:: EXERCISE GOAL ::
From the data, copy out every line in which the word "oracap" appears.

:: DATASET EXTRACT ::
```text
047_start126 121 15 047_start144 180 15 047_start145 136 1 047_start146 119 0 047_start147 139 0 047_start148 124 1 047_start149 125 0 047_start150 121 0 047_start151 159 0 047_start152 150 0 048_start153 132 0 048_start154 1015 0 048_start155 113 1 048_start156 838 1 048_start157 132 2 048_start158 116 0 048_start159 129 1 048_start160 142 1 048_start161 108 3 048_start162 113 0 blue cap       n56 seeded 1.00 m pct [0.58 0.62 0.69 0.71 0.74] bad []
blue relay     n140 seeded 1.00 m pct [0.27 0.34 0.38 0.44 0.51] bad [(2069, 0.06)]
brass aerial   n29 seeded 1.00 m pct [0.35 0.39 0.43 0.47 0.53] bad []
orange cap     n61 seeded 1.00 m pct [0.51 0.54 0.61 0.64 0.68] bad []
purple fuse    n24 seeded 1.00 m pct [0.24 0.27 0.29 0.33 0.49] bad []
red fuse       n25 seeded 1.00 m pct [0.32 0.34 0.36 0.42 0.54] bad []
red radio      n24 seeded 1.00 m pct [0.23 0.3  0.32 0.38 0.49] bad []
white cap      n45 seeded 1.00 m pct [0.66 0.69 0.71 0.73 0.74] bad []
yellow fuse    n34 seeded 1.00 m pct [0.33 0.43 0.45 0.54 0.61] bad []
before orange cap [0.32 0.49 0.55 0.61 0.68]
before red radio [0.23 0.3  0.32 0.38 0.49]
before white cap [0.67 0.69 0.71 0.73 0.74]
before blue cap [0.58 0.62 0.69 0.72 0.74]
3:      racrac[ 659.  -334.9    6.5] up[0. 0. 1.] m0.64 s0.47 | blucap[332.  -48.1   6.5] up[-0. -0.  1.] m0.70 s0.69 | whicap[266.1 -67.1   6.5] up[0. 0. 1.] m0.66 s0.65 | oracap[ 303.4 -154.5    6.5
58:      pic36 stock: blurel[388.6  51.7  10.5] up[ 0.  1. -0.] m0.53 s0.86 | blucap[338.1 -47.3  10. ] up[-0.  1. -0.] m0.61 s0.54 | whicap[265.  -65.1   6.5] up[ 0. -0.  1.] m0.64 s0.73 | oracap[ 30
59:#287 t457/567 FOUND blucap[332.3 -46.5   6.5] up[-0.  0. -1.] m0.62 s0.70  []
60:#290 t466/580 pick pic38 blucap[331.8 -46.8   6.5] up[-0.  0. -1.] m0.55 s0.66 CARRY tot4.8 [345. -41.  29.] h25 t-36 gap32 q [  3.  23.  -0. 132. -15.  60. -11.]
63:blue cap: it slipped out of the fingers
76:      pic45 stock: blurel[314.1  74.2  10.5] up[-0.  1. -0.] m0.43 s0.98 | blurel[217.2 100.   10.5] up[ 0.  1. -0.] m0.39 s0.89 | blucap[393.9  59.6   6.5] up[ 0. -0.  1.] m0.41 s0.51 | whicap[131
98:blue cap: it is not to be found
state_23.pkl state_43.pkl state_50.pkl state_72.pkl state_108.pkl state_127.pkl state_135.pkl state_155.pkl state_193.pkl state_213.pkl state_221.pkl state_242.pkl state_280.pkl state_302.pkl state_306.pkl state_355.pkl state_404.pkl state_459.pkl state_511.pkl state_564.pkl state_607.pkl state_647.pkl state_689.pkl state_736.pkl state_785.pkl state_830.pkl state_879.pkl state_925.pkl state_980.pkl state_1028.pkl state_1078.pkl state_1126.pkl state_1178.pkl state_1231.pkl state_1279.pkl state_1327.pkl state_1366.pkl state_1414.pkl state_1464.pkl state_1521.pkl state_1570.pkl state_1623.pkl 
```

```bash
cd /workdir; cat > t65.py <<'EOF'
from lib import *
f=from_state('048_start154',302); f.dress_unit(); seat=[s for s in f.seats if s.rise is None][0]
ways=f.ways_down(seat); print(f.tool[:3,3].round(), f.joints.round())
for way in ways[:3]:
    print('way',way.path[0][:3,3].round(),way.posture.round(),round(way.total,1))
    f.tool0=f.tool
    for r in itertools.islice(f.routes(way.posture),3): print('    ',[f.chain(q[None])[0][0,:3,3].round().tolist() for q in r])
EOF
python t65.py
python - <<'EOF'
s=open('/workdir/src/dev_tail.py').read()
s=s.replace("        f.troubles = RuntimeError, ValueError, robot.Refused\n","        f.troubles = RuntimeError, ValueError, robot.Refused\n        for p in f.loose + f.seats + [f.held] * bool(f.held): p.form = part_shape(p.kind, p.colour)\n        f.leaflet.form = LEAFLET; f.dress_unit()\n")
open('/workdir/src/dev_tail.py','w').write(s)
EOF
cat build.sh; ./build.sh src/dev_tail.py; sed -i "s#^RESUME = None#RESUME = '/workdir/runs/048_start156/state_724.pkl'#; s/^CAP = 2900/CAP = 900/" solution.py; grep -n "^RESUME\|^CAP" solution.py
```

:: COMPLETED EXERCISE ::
3:      racrac[ 659.  -334.9    6.5] up[0. 0. 1.] m0.64 s0.47 | blucap[332.  -48.1   6.5] up[-0. -0.  1.] m0.70 s0.69 | whicap[266.1 -67.1   6.5] up[0. 0. 1.] m0.66 s0.65 | oracap[ 303.4 -154.5    6.5
58:      pic36 stock: blurel[388.6  51.7  10.5] up[ 0.  1. -0.] m0.53 s0.86 | blucap[338.1 -47.3  10. ] up[-0.  1. -0.] m0.61 s0.54 | whicap[265.  -65.1   6.5] up[ 0. -0.  1.] m0.64 s0.73 | oracap[ 30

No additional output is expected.